Lion Nathan China is experiencing losses in the Yangtze River Delta region as a result of economic downturn, declining expected growth rate, intense competition and initial heavy investment strategy. These conditions are exasperated by a poor transportation infrastructure, multiple and various regional laws and regulations, and high import costs. Lion Nathan China must reverse their financial losses with a new strategy that will take into consideration these conditions.
Lion Nathan China initially heavily invested in the Chinese market with a joint venture with Taihushui Brewery and an establishment of a 178 million dollars world class brewery in the Suzhou Industrial Park. This large invest has been difficult to recover due to the unexpected decline in the economy and a decline in beer market growth. In addition, the investment has caused Lion Nathan China to be in a position of escalating commitment. This escalation of commitment is motivating Lion Nathan China to stay in the market despite a large profit loss of 30.1 million annually.

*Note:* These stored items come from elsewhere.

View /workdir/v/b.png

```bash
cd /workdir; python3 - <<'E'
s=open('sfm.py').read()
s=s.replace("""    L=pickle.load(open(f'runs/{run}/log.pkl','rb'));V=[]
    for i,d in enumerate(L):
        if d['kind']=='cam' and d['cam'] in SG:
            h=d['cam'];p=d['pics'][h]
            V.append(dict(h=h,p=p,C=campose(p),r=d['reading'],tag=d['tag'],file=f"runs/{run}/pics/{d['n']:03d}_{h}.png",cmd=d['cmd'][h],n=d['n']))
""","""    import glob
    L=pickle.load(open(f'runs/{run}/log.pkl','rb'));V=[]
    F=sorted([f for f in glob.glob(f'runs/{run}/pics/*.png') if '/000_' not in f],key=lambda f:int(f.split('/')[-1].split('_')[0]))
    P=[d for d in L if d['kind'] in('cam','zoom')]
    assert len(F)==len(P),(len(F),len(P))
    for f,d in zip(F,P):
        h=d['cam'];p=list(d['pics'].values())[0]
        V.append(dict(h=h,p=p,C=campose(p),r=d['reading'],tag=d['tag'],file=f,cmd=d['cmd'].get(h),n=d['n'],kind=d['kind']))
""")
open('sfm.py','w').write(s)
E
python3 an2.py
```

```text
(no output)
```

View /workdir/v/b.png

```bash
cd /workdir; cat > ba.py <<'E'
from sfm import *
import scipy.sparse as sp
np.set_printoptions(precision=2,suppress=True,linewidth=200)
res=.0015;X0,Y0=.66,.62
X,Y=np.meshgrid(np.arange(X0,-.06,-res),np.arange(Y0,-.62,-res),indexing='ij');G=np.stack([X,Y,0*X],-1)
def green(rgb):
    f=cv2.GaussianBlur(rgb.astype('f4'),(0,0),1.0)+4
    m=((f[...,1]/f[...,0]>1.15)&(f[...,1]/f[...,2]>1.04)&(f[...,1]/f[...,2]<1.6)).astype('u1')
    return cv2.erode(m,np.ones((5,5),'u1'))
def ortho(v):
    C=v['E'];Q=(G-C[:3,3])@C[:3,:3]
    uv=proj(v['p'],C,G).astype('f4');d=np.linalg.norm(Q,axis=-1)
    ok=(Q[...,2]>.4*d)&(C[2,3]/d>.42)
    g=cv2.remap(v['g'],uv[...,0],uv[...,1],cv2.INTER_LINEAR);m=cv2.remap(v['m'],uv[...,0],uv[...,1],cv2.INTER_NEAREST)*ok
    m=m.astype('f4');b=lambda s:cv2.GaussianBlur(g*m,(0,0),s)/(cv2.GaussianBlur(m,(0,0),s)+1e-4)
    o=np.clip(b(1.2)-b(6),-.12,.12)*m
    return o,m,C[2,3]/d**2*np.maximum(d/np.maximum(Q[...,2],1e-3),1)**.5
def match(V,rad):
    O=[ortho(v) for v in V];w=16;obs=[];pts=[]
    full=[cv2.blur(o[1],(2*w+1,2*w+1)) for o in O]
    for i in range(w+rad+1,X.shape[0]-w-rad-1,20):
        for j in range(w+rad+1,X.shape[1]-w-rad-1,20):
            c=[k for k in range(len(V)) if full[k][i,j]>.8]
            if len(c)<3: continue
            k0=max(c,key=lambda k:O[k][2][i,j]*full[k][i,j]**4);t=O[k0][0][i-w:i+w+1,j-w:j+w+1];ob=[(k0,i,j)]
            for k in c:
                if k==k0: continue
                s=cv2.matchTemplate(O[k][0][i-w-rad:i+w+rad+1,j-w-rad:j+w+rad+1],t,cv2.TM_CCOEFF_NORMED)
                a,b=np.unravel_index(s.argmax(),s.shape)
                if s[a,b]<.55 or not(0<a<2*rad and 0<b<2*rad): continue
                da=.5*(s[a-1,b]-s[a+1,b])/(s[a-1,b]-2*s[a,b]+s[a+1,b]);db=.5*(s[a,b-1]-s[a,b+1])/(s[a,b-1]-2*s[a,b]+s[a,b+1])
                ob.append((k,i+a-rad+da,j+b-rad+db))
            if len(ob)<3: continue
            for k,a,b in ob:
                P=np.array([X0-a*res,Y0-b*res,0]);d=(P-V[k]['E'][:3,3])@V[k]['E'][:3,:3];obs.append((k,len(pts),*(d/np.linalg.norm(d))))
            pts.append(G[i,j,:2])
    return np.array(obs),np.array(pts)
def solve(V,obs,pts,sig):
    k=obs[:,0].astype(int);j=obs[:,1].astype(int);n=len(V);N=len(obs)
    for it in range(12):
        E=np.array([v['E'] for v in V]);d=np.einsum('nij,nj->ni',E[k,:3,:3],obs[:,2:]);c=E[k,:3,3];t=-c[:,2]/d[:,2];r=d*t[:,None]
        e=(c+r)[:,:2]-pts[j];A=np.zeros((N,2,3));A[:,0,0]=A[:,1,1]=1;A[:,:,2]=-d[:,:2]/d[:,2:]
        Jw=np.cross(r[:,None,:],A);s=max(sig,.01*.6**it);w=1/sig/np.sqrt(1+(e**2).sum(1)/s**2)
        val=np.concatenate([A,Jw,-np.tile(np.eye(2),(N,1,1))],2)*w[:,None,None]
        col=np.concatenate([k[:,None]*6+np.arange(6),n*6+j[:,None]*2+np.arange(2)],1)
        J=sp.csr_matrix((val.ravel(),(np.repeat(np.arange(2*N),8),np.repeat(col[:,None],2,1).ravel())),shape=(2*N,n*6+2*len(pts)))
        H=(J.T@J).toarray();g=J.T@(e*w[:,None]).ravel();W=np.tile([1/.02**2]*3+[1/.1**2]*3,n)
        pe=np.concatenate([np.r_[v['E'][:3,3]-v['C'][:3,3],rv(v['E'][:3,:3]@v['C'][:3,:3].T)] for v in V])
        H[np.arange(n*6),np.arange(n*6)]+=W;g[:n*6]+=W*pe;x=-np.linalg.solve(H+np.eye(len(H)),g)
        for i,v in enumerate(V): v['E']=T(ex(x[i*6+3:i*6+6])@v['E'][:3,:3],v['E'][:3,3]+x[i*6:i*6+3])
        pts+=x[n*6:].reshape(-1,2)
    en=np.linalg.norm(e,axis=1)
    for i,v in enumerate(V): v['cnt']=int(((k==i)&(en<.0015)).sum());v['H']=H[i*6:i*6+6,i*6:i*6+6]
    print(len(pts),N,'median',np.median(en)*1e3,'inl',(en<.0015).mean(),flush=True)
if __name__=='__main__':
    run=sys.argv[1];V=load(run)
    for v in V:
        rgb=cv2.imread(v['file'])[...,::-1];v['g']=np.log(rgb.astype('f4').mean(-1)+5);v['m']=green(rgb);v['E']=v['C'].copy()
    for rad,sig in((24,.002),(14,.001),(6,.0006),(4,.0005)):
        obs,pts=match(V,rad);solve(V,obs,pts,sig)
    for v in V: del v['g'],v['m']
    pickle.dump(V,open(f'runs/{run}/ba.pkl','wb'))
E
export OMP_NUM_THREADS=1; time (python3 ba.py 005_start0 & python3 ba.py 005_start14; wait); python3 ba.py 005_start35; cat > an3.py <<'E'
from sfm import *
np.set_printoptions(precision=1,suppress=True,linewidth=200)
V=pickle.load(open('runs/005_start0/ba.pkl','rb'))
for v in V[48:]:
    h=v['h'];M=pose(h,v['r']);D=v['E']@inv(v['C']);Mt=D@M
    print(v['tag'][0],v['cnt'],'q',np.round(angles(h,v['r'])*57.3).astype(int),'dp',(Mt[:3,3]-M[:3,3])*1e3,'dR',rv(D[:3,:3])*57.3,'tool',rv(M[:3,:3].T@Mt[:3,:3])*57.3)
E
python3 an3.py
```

In China there are more than 600 breweries, however, in the Yangtze River Delta market there are 30. Lion Nathan China must complete with very established brands in both the mainstream and premium markets. Compared to Lion Nathan China`s competitors, they have a distinct advantage in profit margins as a result of their possession of the only wholly foreign production facility. Lion Nathan China`s brand diversity gives them another distinct advantage since no other competitors have such a diverse portfolio. Lion Nathan China`s brand portfolio currently consists of two mainstream beers and three premium beers. However, only with recent development of the Beck`s brand has Lion Nathan China been able to achieve the premium status. While Beck`s has brought Lion Nathan China into this premium status segment. The premium status segment in the Chinese market is one that offers the most profit potential. On the other hand, the...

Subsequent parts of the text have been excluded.